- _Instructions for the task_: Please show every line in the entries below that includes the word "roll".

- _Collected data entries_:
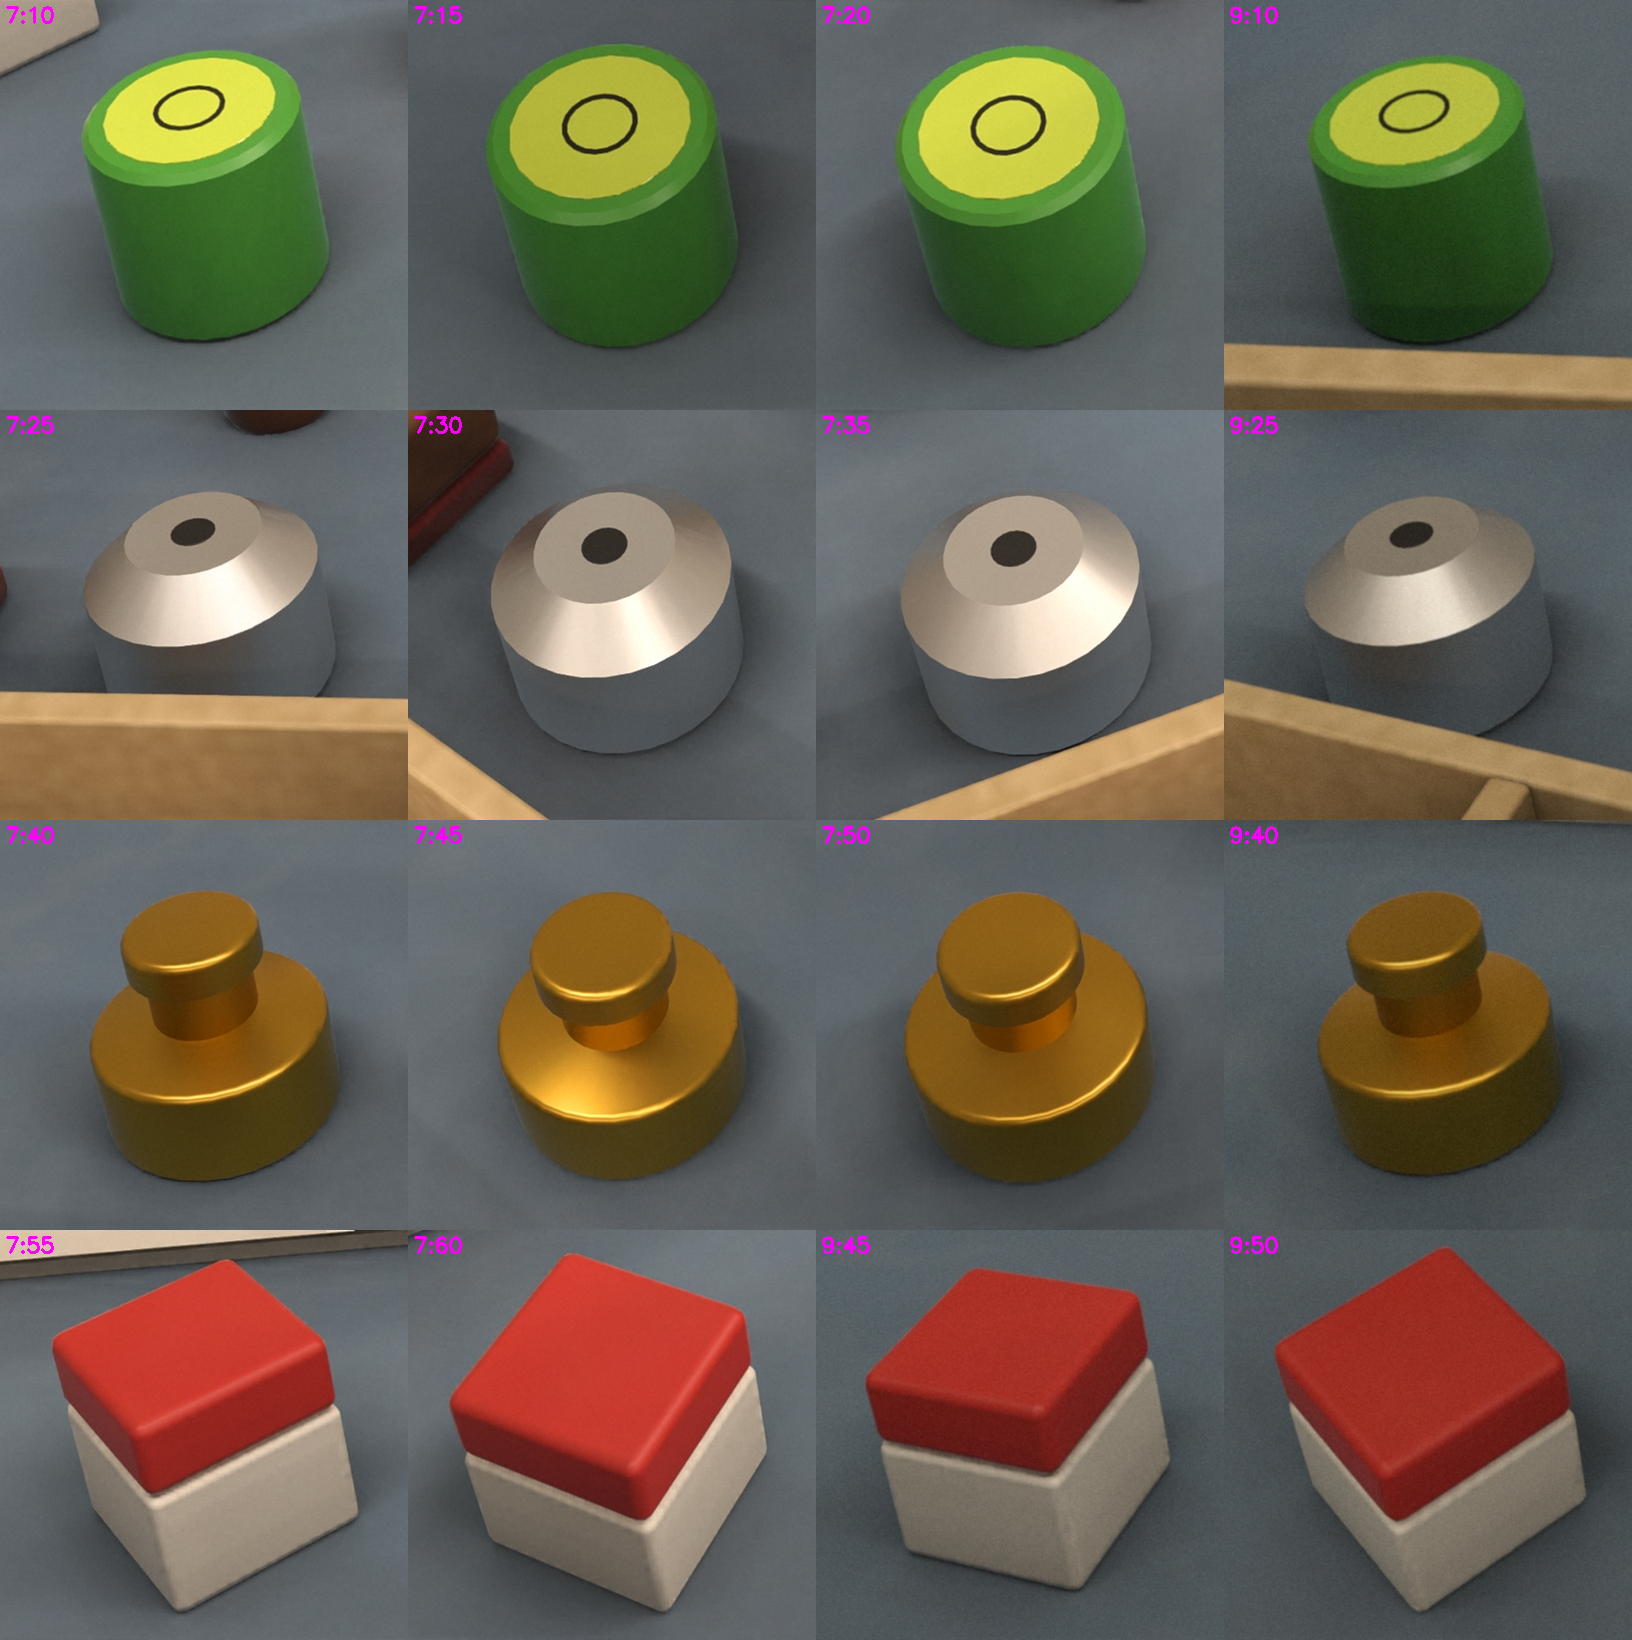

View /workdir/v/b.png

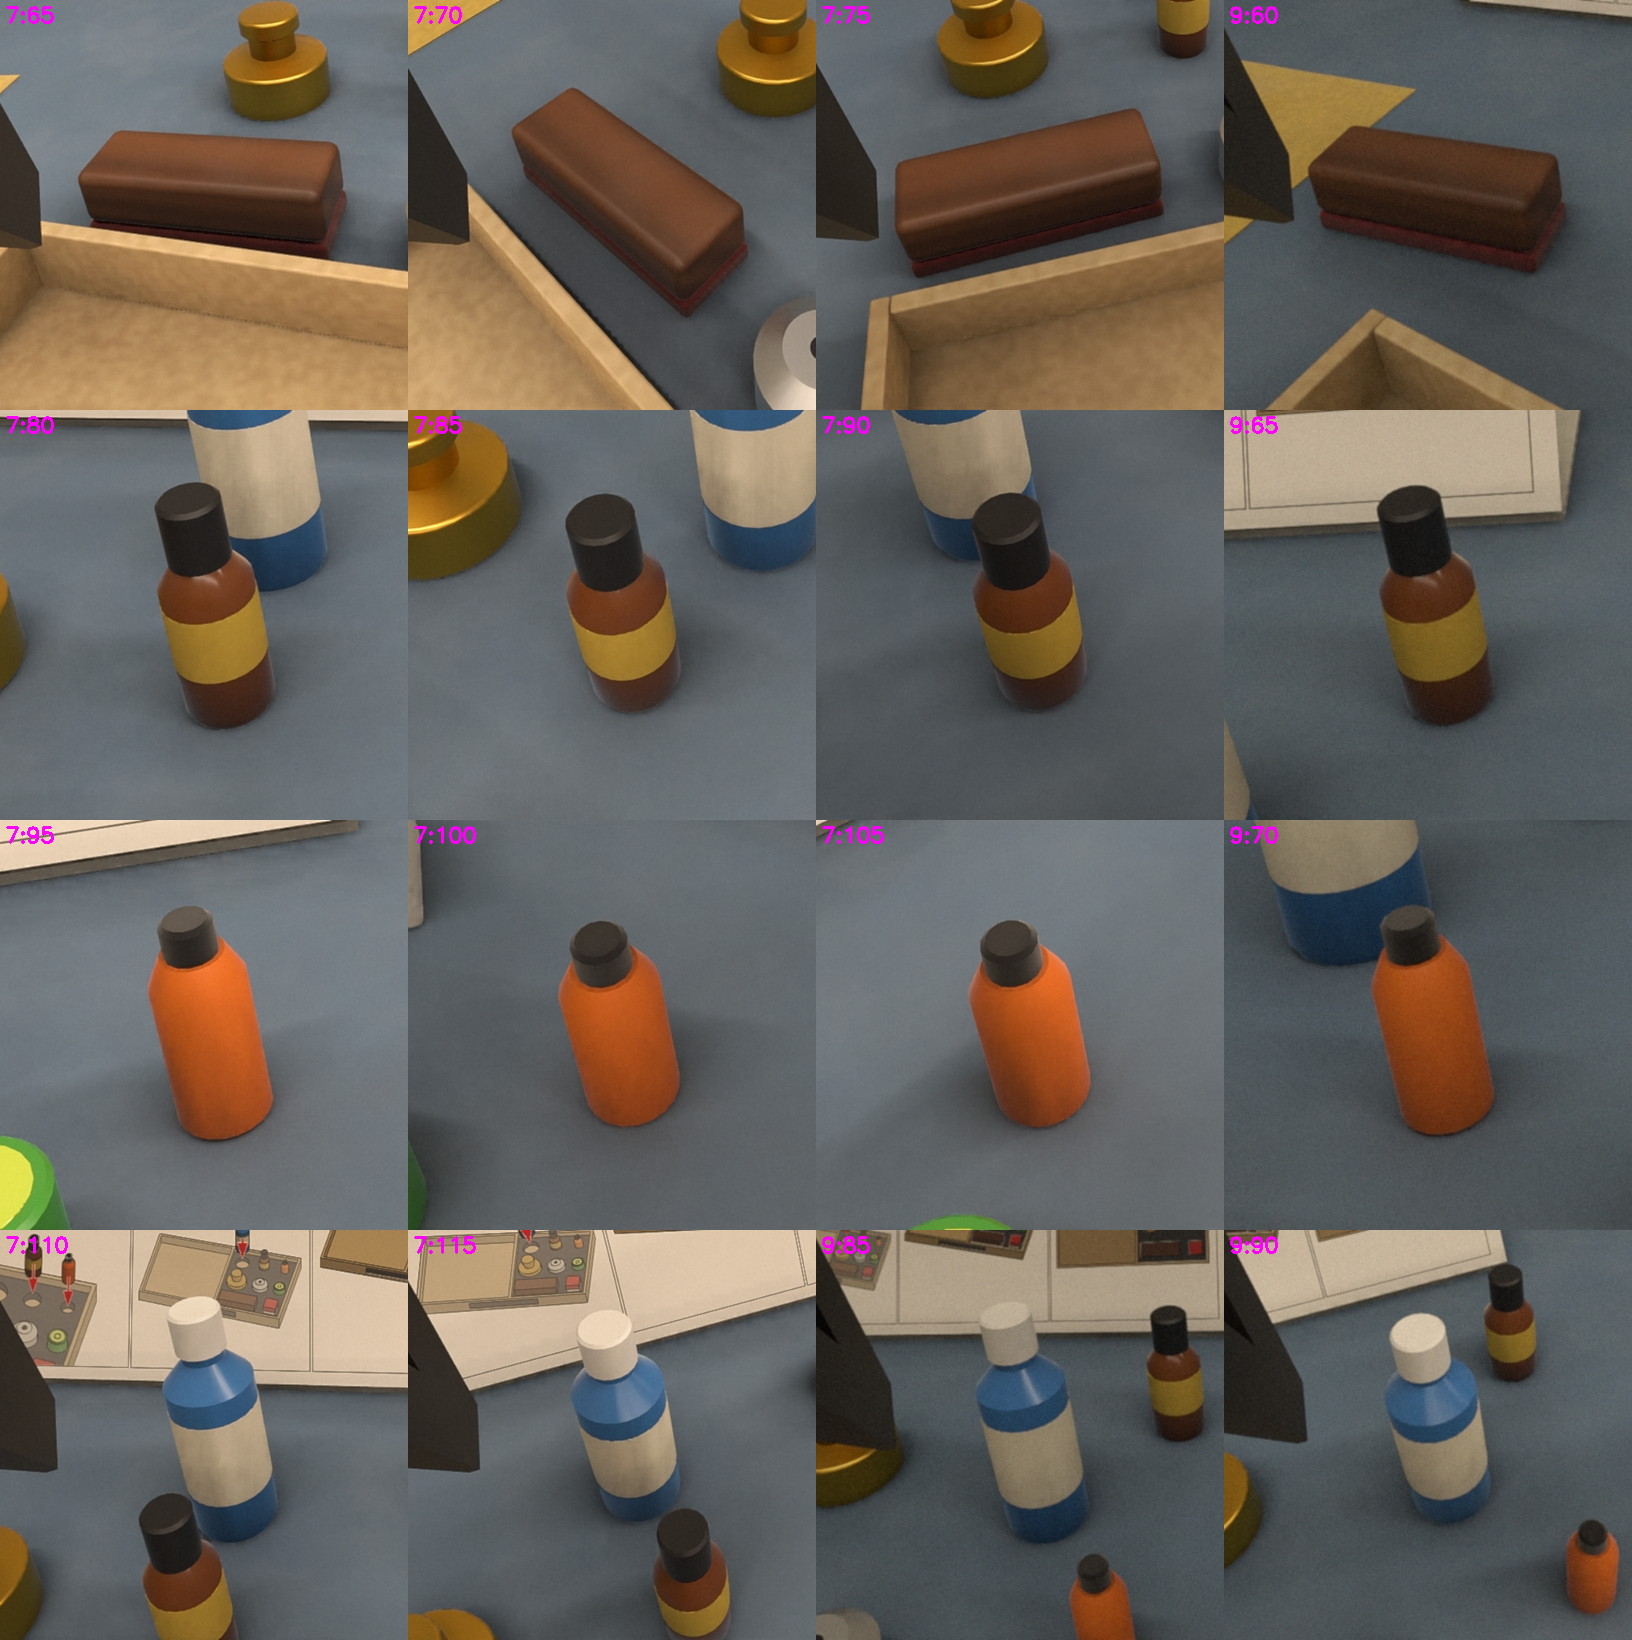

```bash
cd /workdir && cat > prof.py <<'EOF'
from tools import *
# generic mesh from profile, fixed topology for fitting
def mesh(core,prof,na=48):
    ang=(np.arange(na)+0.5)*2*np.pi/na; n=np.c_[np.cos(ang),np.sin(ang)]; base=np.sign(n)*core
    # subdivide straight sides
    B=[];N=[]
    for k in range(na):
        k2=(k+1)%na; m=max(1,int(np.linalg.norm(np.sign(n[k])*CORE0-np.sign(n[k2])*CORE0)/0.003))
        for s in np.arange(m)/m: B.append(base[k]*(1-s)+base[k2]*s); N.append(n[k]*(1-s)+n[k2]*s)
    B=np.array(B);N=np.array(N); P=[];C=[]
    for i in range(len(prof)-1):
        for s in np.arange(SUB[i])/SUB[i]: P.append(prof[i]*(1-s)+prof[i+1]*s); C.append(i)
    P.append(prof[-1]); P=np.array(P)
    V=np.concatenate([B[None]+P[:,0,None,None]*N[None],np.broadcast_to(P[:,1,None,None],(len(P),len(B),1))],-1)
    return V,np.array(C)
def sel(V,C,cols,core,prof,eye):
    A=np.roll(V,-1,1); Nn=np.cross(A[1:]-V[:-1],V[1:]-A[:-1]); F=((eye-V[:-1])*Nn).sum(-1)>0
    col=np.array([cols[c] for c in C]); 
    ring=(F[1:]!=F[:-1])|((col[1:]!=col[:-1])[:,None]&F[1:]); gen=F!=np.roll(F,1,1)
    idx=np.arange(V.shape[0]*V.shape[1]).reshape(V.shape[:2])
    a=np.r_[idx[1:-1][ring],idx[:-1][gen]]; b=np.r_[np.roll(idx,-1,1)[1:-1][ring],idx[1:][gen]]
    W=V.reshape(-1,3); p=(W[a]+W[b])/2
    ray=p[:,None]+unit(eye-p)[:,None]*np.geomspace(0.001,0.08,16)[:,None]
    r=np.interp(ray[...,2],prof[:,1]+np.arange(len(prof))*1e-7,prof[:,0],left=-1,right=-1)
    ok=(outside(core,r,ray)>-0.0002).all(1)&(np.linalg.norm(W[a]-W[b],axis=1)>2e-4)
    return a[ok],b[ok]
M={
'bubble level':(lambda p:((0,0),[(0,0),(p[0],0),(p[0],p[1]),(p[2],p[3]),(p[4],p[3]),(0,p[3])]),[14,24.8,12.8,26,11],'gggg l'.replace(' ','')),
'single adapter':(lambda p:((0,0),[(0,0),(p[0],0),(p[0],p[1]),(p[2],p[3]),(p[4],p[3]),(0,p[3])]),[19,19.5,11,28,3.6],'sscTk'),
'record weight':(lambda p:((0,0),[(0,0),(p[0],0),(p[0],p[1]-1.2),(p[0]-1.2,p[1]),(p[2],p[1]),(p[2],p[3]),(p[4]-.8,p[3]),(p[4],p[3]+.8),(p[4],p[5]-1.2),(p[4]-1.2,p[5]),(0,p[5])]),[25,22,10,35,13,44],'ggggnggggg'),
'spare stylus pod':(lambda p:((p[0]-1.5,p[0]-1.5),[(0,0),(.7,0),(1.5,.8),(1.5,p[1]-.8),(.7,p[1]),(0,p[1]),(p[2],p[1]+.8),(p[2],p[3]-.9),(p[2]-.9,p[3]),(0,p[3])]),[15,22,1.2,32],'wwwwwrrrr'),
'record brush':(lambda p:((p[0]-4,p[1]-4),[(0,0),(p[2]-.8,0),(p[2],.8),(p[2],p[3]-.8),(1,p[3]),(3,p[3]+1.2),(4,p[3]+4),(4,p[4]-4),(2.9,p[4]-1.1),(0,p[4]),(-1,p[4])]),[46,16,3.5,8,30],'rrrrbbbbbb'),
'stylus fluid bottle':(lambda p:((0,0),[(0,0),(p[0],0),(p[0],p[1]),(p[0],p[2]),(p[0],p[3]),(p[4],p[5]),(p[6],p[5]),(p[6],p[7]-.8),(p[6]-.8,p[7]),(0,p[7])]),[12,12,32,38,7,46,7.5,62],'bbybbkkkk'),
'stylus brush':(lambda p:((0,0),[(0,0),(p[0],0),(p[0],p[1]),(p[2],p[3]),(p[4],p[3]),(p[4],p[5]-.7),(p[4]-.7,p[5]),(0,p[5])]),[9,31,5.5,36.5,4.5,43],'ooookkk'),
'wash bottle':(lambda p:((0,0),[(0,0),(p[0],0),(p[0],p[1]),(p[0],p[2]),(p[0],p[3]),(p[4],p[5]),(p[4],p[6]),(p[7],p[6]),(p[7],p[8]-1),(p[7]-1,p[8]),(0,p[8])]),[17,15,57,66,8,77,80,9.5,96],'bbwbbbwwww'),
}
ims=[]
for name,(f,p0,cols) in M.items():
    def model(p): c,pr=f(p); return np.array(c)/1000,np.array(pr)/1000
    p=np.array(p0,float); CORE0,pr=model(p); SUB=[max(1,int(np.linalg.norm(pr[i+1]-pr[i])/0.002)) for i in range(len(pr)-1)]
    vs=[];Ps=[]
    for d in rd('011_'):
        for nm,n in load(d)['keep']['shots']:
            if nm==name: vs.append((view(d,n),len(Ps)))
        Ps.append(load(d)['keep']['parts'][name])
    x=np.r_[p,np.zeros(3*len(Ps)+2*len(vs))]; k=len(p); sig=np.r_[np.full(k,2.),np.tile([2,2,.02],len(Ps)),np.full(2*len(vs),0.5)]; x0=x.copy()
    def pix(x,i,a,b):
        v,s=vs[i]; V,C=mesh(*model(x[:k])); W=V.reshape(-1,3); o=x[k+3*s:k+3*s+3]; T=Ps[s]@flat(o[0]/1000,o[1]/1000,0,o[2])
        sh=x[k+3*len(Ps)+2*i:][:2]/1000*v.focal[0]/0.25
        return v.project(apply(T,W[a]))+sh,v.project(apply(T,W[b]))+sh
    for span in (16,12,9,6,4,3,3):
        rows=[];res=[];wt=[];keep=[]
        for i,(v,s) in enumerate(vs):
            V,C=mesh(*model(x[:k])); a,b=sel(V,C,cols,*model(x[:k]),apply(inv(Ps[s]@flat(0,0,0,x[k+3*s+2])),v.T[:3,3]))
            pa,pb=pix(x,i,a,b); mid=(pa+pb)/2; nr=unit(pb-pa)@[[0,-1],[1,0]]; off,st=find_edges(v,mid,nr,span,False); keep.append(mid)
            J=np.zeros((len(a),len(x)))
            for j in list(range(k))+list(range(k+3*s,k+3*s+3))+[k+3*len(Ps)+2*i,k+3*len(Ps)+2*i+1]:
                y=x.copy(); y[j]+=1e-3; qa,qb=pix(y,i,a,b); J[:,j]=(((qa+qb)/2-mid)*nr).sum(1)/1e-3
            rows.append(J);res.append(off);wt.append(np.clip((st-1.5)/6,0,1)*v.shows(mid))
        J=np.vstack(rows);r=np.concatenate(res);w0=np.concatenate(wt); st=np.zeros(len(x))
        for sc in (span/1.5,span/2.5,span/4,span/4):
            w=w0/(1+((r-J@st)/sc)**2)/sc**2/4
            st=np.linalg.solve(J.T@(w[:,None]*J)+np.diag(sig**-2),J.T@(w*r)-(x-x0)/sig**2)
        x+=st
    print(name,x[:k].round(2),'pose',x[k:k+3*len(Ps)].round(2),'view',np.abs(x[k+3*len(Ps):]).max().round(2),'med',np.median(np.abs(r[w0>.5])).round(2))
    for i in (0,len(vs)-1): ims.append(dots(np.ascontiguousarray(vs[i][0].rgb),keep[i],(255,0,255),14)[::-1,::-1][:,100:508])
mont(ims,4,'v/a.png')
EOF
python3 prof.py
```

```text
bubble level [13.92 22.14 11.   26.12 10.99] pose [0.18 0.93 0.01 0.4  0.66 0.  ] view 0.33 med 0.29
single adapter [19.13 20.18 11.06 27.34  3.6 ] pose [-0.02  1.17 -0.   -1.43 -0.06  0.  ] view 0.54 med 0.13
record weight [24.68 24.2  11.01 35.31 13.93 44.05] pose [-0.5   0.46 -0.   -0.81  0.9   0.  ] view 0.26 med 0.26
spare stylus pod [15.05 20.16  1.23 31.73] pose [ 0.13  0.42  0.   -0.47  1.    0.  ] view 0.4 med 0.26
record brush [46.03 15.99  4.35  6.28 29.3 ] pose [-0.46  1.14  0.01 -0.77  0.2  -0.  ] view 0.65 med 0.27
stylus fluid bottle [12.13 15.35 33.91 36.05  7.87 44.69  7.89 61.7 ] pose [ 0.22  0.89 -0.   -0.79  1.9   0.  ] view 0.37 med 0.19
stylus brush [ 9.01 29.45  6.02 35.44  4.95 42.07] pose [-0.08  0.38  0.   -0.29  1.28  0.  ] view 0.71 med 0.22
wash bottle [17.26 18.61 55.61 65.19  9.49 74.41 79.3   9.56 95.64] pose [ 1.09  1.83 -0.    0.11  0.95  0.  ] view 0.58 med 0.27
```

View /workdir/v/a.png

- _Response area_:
    A=np.roll(V,-1,1); Nn=np.cross(A[1:]-V[:-1],V[1:]-A[:-1]); F=((eye-V[:-1])*Nn).sum(-1)>0
    ring=(F[1:]!=F[:-1])|((col[1:]!=col[:-1])[:,None]&F[1:]); gen=F!=np.roll(F,1,1)
    a=np.r_[idx[1:-1][ring],idx[:-1][gen]]; b=np.r_[np.roll(idx,-1,1)[1:-1][ring],idx[1:][gen]]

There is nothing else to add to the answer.